Cztery padłe łabędzie znaleziono nad Jeziorem Bracholińskim koło Wągrowca 4 marca. Przeprowadzone badania potwierdziły u ptaków obecność wysoce zjadliwego wirusa ptasiej grypy.
Powiatowy Lekarz weterynarii z Wągrowca zaleca ostrożność w kontaktach z ptactwem dzikim i ograniczenie zwłaszcza spacerów ze zwierzętami w miejscach, gdzie przebywa dzikie ptactwo wodne. Okoliczni rolnicy nie mogą też poić ptaków hodowlanych ze zbiorników, do których dostęp mają dzikie ptaki.

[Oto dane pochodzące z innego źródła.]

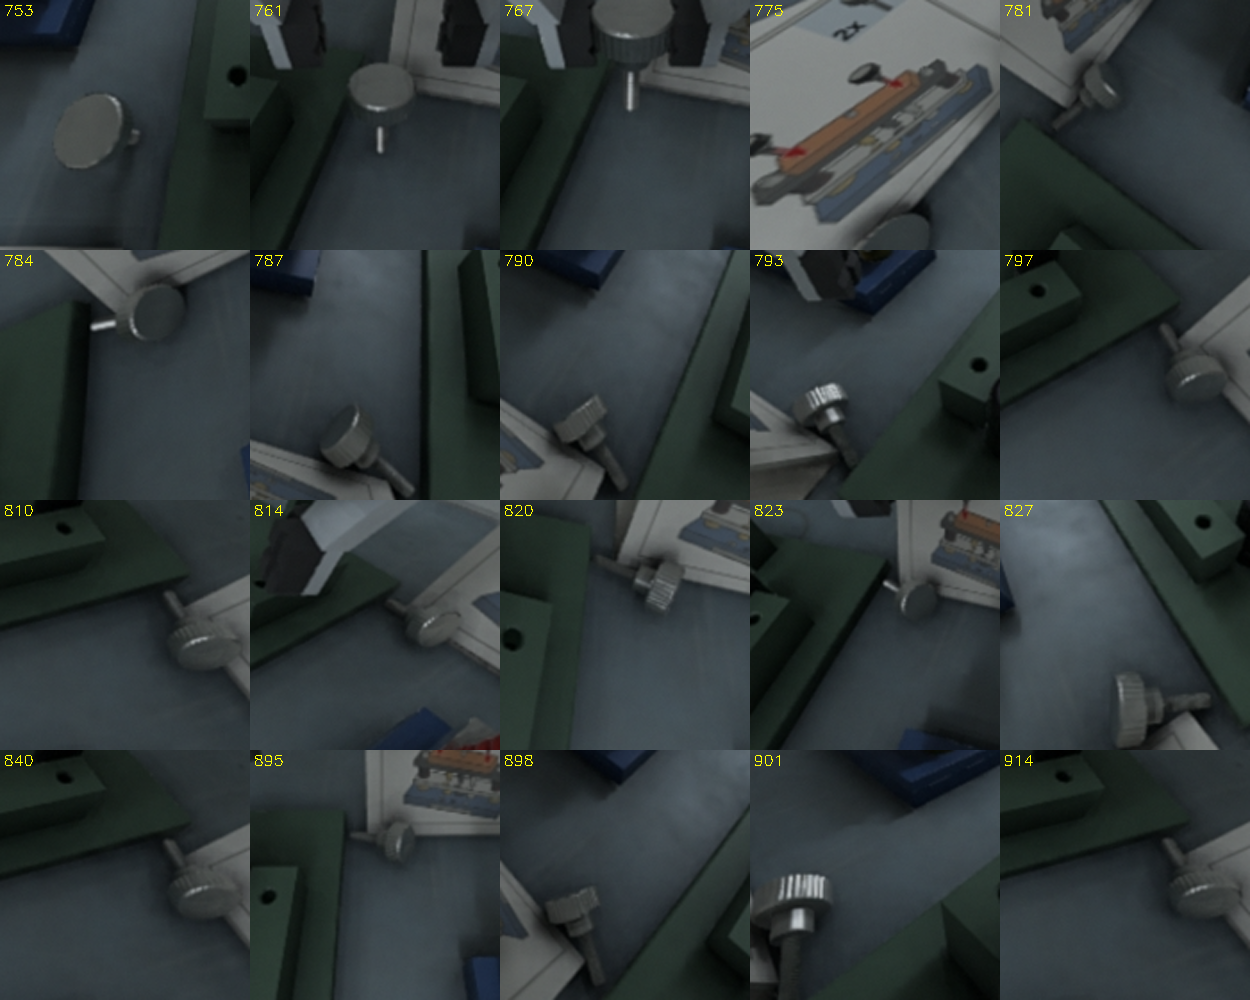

Zabrania się też wnosić na teren gospodarstwa, w którym jest utrzymywany drób, zwłok dzikich ptaków lub tusz ptaków łownych. W hodowlach wymagany jest też szereg zabezpieczeń.
Przypomnijmy, że z powodu wirusa ptasiej grypy w lutym tego roku w Mielnie w powiecie gnieźnieńskim trzeba było wybić i zutylizować ok. 84 tys. kaczek rzeźnych i kurcząt-brojlerów.
Do zakażenia wirusem mogło dojść właśnie przez dzikie ptactwo - mówił nam wtedy powiatowy lekarz weterynarii z Gniezna - Paweł Gronczewski.